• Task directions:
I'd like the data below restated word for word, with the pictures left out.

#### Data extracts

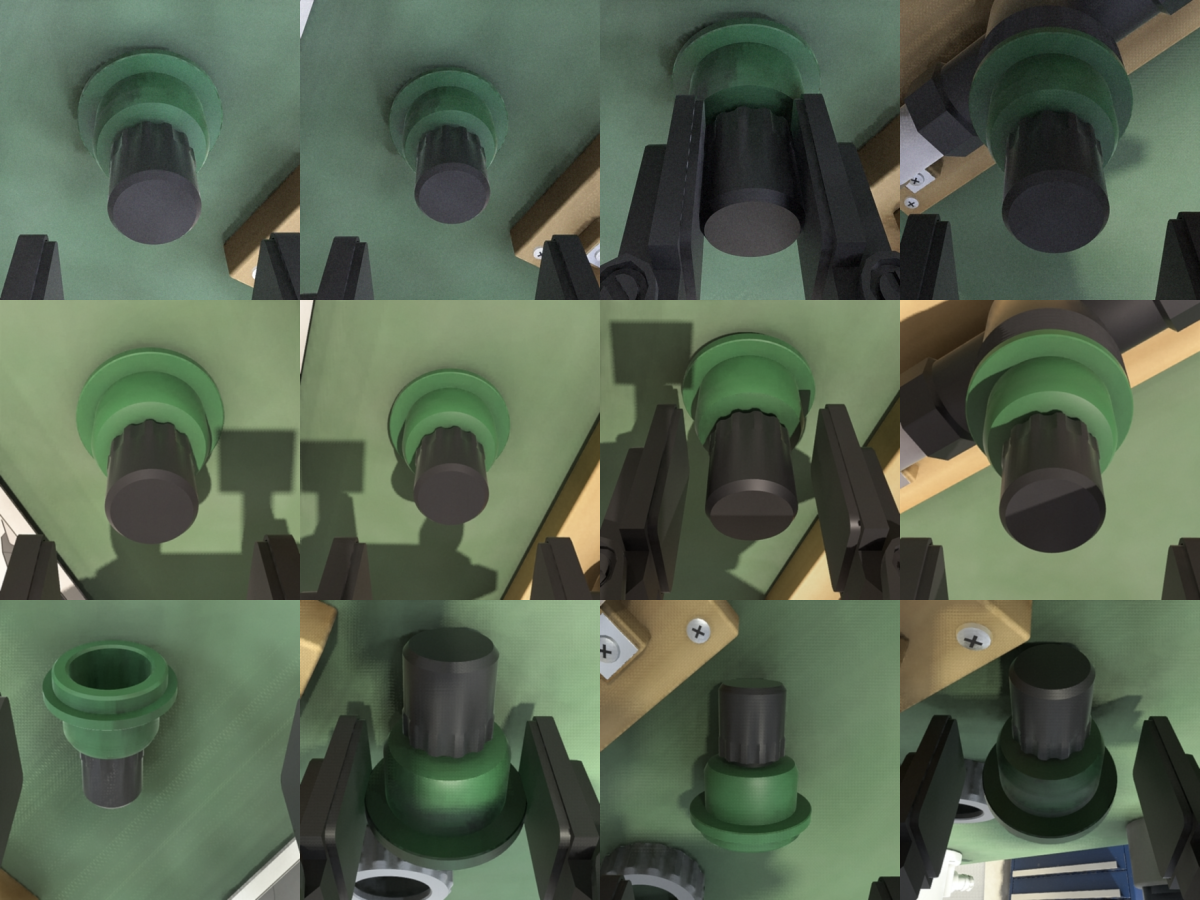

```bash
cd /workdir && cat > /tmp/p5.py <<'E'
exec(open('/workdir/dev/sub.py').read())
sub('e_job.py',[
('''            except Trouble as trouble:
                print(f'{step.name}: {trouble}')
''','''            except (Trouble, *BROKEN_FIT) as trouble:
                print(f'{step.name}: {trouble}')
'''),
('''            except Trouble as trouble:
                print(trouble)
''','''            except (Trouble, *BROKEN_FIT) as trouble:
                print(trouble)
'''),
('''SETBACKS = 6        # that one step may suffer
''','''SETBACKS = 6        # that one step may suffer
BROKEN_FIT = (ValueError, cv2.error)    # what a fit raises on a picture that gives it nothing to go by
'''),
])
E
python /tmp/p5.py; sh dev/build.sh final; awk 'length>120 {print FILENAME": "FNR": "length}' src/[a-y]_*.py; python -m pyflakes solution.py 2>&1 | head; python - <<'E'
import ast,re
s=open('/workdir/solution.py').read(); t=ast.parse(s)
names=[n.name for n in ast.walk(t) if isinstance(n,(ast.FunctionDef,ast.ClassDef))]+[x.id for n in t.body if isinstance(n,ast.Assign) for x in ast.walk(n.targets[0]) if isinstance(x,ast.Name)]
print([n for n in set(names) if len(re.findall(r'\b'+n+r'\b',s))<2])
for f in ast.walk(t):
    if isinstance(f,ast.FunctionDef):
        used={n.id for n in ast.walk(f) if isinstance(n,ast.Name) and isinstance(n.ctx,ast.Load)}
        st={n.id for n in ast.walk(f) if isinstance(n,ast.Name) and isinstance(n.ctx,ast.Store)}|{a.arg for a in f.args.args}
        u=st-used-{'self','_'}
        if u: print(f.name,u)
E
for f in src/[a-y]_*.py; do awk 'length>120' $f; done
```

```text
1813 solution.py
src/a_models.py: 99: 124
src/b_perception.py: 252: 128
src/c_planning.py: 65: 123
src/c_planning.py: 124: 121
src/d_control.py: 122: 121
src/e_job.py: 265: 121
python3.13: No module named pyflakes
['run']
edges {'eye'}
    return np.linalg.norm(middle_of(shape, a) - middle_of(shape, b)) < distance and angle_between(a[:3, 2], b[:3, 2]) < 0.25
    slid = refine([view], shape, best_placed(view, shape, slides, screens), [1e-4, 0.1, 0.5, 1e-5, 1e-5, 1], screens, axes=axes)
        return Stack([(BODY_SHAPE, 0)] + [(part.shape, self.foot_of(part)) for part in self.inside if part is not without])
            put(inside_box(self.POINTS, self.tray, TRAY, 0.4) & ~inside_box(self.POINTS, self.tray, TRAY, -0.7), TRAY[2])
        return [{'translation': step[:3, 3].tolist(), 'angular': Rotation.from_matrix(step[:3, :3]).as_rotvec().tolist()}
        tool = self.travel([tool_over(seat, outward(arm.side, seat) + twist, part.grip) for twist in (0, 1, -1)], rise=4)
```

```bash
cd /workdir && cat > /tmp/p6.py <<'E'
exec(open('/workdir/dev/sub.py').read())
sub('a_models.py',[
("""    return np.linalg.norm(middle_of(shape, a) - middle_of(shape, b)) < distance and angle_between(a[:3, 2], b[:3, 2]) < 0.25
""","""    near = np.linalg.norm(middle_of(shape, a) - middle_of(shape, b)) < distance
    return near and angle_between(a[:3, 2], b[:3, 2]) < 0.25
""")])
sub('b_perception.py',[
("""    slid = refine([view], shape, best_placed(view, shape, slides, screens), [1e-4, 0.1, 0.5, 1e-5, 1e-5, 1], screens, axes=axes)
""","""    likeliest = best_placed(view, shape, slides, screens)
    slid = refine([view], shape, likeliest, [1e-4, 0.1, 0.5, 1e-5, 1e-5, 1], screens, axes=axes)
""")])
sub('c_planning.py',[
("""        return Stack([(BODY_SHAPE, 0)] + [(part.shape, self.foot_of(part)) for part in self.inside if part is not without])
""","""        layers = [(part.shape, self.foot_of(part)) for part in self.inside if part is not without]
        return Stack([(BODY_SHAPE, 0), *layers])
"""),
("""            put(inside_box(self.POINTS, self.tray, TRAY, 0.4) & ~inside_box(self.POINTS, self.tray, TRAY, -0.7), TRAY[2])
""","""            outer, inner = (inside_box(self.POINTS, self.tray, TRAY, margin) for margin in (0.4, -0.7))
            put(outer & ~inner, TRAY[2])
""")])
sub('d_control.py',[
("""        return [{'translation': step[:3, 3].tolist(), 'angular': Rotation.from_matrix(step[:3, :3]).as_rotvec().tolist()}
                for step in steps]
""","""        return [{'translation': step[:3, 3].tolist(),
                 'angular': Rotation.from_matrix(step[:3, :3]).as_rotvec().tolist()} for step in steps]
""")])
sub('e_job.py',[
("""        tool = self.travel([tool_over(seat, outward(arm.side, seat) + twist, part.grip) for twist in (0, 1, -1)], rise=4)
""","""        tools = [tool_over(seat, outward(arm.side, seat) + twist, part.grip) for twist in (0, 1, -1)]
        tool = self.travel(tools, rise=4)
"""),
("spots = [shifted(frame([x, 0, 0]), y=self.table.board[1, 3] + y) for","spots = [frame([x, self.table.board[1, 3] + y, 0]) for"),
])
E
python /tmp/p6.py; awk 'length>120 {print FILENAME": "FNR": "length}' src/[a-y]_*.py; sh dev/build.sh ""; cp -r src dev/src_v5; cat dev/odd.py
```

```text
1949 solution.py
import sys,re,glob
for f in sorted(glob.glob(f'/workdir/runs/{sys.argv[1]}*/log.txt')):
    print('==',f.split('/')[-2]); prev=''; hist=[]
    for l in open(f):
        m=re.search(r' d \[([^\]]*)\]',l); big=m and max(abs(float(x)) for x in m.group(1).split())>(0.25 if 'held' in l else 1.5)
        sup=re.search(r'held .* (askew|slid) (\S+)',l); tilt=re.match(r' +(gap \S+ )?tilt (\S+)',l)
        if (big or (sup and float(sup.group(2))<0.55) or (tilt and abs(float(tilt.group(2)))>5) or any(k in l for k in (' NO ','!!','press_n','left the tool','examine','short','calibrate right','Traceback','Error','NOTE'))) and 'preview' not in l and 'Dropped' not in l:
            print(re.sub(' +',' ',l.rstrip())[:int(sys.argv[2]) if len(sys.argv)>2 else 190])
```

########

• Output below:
```bash
cd /workdir && cat > /tmp/p5.py <<'E'
exec(open('/workdir/dev/sub.py').read())
sub('e_job.py',[
('''            except Trouble as trouble:
                print(f'{step.name}: {trouble}')
''','''            except (Trouble, *BROKEN_FIT) as trouble:
                print(f'{step.name}: {trouble}')
'''),
('''            except Trouble as trouble:
                print(trouble)
''','''            except (Trouble, *BROKEN_FIT) as trouble:
                print(trouble)
'''),
('''SETBACKS = 6        # that one step may suffer
''','''SETBACKS = 6        # that one step may suffer
BROKEN_FIT = (ValueError, cv2.error)    # what a fit raises on a picture that gives it nothing to go by
'''),
])
E
python /tmp/p5.py; sh dev/build.sh final; awk 'length>120 {print FILENAME": "FNR": "length}' src/[a-y]_*.py; python -m pyflakes solution.py 2>&1 | head; python - <<'E'
import ast,re
s=open('/workdir/solution.py').read(); t=ast.parse(s)
names=[n.name for n in ast.walk(t) if isinstance(n,(ast.FunctionDef,ast.ClassDef))]+[x.id for n in t.body if isinstance(n,ast.Assign) for x in ast.walk(n.targets[0]) if isinstance(x,ast.Name)]
print([n for n in set(names) if len(re.findall(r'\b'+n+r'\b',s))<2])
for f in ast.walk(t):
    if isinstance(f,ast.FunctionDef):
        used={n.id for n in ast.walk(f) if isinstance(n,ast.Name) and isinstance(n.ctx,ast.Load)}
        st={n.id for n in ast.walk(f) if isinstance(n,ast.Name) and isinstance(n.ctx,ast.Store)}|{a.arg for a in f.args.args}
        u=st-used-{'self','_'}
        if u: print(f.name,u)
E
for f in src/[a-y]_*.py; do awk 'length>120' $f; done
```

```text
1813 solution.py
src/a_models.py: 99: 124
src/b_perception.py: 252: 128
src/c_planning.py: 65: 123
src/c_planning.py: 124: 121
src/d_control.py: 122: 121
src/e_job.py: 265: 121
python3.13: No module named pyflakes
['run']
edges {'eye'}
    return np.linalg.norm(middle_of(shape, a) - middle_of(shape, b)) < distance and angle_between(a[:3, 2], b[:3, 2]) < 0.25
    slid = refine([view], shape, best_placed(view, shape, slides, screens), [1e-4, 0.1, 0.5, 1e-5, 1e-5, 1], screens, axes=axes)
        return Stack([(BODY_SHAPE, 0)] + [(part.shape, self.foot_of(part)) for part in self.inside if part is not without])
            put(inside_box(self.POINTS, self.tray, TRAY, 0.4) & ~inside_box(self.POINTS, self.tray, TRAY, -0.7), TRAY[2])
        return [{'translation': step[:3, 3].tolist(), 'angular': Rotation.from_matrix(step[:3, :3]).as_rotvec().tolist()}
        tool = self.travel([tool_over(seat, outward(arm.side, seat) + twist, part.grip) for twist in (0, 1, -1)], rise=4)
```

```bash
cd /workdir && cat > /tmp/p6.py <<'E'
exec(open('/workdir/dev/sub.py').read())
sub('a_models.py',[
("""    return np.linalg.norm(middle_of(shape, a) - middle_of(shape, b)) < distance and angle_between(a[:3, 2], b[:3, 2]) < 0.25
""","""    near = np.linalg.norm(middle_of(shape, a) - middle_of(shape, b)) < distance
    return near and angle_between(a[:3, 2], b[:3, 2]) < 0.25
""")])
sub('b_perception.py',[
("""    slid = refine([view], shape, best_placed(view, shape, slides, screens), [1e-4, 0.1, 0.5, 1e-5, 1e-5, 1], screens, axes=axes)
""","""    likeliest = best_placed(view, shape, slides, screens)
    slid = refine([view], shape, likeliest, [1e-4, 0.1, 0.5, 1e-5, 1e-5, 1], screens, axes=axes)
""")])
sub('c_planning.py',[
("""        return Stack([(BODY_SHAPE, 0)] + [(part.shape, self.foot_of(part)) for part in self.inside if part is not without])
""","""        layers = [(part.shape, self.foot_of(part)) for part in self.inside if part is not without]
        return Stack([(BODY_SHAPE, 0), *layers])
"""),
("""            put(inside_box(self.POINTS, self.tray, TRAY, 0.4) & ~inside_box(self.POINTS, self.tray, TRAY, -0.7), TRAY[2])
""","""            outer, inner = (inside_box(self.POINTS, self.tray, TRAY, margin) for margin in (0.4, -0.7))
            put(outer & ~inner, TRAY[2])
""")])
sub('d_control.py',[
("""        return [{'translation': step[:3, 3].tolist(), 'angular': Rotation.from_matrix(step[:3, :3]).as_rotvec().tolist()}
                for step in steps]
""","""        return [{'translation': step[:3, 3].tolist(),
                 'angular': Rotation.from_matrix(step[:3, :3]).as_rotvec().tolist()} for step in steps]
""")])
sub('e_job.py',[
("""        tool = self.travel([tool_over(seat, outward(arm.side, seat) + twist, part.grip) for twist in (0, 1, -1)], rise=4)
""","""        tools = [tool_over(seat, outward(arm.side, seat) + twist, part.grip) for twist in (0, 1, -1)]
        tool = self.travel(tools, rise=4)
"""),
("spots = [shifted(frame([x, 0, 0]), y=self.table.board[1, 3] + y) for","spots = [frame([x, self.table.board[1, 3] + y, 0]) for"),
])
E
python /tmp/p6.py; awk 'length>120 {print FILENAME": "FNR": "length}' src/[a-y]_*.py; sh dev/build.sh ""; cp -r src dev/src_v5; cat dev/odd.py
```

```text
1949 solution.py
import sys,re,glob
for f in sorted(glob.glob(f'/workdir/runs/{sys.argv[1]}*/log.txt')):
    print('==',f.split('/')[-2]); prev=''; hist=[]
    for l in open(f):
        m=re.search(r' d \[([^\]]*)\]',l); big=m and max(abs(float(x)) for x in m.group(1).split())>(0.25 if 'held' in l else 1.5)
        sup=re.search(r'held .* (askew|slid) (\S+)',l); tilt=re.match(r' +(gap \S+ )?tilt (\S+)',l)
        if (big or (sup and float(sup.group(2))<0.55) or (tilt and abs(float(tilt.group(2)))>5) or any(k in l for k in (' NO ','!!','press_n','left the tool','examine','short','calibrate right','Traceback','Error','NOTE'))) and 'preview' not in l and 'Dropped' not in l:
            print(re.sub(' +',' ',l.rstrip())[:int(sys.argv[2]) if len(sys.argv)>2 else 190])
```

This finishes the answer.